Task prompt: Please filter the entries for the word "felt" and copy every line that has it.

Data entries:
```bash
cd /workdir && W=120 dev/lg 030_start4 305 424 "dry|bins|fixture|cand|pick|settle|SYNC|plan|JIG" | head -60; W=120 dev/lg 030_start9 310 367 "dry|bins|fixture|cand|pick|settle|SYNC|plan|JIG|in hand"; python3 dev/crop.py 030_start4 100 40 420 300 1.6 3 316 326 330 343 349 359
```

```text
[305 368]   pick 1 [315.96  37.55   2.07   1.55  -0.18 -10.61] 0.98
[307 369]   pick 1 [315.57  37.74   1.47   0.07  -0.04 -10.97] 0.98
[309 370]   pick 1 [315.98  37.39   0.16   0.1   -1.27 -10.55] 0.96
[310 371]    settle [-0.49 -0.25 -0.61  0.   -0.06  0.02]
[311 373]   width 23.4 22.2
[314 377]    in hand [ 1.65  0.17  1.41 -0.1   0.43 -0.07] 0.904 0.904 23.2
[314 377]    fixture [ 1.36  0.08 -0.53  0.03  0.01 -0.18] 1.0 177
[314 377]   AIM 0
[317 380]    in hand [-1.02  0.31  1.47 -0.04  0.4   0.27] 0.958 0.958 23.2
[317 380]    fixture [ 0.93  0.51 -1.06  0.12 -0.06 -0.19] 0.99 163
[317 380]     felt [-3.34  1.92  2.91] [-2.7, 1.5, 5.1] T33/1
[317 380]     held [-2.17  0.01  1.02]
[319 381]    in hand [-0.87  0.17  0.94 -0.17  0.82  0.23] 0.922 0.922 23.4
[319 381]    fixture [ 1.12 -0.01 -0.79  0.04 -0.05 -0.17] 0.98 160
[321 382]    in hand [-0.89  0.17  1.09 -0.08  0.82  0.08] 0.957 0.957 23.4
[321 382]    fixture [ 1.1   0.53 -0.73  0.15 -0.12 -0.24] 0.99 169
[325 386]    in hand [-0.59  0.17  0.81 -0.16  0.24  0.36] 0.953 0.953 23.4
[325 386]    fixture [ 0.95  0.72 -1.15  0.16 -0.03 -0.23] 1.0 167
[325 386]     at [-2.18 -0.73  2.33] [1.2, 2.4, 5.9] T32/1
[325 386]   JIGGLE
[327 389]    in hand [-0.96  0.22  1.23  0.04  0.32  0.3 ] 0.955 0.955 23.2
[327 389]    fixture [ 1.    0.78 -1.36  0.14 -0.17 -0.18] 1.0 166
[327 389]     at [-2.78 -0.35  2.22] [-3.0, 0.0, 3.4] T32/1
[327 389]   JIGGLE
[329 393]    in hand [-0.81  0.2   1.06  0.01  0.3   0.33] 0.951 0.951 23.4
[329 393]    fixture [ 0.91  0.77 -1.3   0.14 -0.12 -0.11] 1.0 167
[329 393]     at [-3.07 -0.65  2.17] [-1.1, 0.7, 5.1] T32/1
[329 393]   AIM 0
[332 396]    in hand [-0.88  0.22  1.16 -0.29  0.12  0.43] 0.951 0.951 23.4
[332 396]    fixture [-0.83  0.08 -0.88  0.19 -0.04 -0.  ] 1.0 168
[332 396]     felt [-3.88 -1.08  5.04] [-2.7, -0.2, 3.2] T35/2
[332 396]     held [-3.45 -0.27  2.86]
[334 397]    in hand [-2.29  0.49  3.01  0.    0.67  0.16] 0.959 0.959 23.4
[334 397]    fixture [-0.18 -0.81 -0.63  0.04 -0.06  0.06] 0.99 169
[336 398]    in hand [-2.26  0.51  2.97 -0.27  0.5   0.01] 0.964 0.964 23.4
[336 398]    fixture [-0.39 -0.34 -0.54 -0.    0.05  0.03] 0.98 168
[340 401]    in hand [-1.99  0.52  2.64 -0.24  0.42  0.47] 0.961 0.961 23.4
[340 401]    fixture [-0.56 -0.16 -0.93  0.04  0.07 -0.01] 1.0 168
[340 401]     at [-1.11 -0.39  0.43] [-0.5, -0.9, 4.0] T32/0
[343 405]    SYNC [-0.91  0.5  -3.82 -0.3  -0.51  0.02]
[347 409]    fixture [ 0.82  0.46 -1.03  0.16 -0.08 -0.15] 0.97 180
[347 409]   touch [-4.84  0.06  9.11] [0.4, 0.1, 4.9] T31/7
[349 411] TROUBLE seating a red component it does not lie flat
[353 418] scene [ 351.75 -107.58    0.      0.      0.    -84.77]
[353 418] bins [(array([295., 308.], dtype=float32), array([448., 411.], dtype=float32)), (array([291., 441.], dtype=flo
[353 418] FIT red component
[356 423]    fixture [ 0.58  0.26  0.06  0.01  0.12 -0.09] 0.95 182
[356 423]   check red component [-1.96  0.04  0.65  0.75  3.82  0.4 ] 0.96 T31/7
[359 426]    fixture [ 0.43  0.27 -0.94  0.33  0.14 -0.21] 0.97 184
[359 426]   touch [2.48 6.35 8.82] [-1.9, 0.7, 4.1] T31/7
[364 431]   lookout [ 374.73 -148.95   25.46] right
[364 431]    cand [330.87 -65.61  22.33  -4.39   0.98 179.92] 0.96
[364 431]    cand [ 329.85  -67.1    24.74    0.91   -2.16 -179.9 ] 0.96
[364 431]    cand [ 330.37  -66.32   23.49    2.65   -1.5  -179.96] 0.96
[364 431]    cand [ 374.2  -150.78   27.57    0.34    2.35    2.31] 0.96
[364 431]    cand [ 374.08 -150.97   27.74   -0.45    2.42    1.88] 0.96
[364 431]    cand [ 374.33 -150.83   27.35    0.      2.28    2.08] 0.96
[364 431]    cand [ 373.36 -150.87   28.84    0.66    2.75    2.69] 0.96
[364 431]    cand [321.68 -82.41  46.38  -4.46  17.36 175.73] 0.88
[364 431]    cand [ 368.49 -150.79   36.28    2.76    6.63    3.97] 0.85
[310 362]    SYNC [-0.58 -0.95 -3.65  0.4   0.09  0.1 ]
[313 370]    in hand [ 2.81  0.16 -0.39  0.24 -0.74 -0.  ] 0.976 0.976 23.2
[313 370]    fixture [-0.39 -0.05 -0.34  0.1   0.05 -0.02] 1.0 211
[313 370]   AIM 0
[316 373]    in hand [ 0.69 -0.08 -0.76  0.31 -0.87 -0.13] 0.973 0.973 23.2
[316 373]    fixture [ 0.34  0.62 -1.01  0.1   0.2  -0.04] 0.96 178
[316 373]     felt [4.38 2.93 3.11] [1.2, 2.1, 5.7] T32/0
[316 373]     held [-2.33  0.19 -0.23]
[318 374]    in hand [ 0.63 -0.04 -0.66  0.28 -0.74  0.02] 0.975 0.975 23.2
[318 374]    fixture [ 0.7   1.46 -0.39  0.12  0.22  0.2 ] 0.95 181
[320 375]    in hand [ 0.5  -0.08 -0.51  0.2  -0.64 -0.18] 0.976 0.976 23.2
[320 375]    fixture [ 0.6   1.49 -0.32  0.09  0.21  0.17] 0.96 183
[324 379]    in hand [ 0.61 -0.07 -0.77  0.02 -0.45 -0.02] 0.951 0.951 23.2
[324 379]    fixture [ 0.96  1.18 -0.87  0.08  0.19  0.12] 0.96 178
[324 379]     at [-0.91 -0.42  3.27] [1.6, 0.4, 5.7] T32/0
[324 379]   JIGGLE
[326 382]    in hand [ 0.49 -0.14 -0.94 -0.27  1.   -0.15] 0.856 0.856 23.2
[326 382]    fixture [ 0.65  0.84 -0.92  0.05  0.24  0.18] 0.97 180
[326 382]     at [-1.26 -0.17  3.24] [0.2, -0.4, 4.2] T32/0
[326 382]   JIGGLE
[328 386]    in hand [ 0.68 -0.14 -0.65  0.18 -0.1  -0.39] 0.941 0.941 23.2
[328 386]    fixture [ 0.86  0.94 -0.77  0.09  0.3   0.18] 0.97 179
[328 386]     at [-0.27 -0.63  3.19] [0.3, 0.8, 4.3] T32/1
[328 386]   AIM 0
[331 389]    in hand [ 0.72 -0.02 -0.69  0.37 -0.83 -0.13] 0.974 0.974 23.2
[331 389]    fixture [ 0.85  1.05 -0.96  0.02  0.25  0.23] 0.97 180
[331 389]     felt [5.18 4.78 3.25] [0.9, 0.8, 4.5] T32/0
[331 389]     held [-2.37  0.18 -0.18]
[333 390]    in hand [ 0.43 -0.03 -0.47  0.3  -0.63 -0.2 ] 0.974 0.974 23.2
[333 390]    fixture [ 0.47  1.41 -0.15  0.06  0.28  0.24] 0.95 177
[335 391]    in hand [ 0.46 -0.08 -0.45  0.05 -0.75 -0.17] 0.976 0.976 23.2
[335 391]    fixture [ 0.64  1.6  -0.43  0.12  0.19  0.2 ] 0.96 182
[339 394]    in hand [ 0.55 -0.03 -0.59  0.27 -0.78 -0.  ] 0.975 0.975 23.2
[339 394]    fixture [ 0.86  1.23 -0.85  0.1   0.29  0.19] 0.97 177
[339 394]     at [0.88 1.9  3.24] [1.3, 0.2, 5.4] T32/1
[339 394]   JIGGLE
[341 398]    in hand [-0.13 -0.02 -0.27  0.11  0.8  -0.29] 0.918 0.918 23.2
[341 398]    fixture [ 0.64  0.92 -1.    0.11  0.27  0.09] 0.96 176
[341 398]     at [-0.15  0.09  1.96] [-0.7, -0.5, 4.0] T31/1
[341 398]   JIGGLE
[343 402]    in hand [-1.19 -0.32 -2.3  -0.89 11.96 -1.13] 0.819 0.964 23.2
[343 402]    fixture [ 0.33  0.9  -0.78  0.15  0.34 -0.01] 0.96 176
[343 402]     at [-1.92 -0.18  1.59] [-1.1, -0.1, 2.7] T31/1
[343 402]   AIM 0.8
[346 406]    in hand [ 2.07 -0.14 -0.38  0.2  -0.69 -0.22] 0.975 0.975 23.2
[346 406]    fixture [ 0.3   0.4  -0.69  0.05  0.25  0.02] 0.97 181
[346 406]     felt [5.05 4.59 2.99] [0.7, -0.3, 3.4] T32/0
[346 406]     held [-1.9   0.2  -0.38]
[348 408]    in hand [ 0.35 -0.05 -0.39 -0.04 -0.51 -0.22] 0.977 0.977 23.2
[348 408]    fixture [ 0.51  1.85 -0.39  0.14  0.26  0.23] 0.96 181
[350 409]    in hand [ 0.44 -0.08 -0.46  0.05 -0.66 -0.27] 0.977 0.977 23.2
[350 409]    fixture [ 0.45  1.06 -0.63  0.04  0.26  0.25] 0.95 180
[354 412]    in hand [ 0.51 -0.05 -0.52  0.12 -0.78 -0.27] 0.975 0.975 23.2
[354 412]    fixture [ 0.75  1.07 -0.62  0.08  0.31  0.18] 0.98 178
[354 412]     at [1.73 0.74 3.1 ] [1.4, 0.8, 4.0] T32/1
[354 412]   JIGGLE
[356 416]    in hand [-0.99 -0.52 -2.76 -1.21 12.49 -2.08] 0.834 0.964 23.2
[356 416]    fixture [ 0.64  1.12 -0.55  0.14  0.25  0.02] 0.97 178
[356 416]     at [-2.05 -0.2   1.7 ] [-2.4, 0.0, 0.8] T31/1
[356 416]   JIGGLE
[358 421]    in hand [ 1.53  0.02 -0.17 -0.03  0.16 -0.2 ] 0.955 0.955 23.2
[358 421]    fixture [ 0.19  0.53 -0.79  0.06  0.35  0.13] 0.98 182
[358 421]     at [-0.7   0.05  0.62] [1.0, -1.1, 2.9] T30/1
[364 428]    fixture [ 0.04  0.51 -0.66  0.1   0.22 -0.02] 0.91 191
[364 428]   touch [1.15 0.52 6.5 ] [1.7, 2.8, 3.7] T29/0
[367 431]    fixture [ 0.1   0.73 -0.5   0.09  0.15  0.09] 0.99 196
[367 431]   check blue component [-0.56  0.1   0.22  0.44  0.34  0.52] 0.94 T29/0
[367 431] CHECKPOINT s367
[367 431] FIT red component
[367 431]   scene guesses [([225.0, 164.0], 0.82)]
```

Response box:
[317 380]     felt [-3.34  1.92  2.91] [-2.7, 1.5, 5.1] T33/1
[332 396]     felt [-3.88 -1.08  5.04] [-2.7, -0.2, 3.2] T35/2
[316 373]     felt [4.38 2.93 3.11] [1.2, 2.1, 5.7] T32/0
[331 389]     felt [5.18 4.78 3.25] [0.9, 0.8, 4.5] T32/0
[346 406]     felt [5.05 4.59 2.99] [0.7, -0.3, 3.4] T32/0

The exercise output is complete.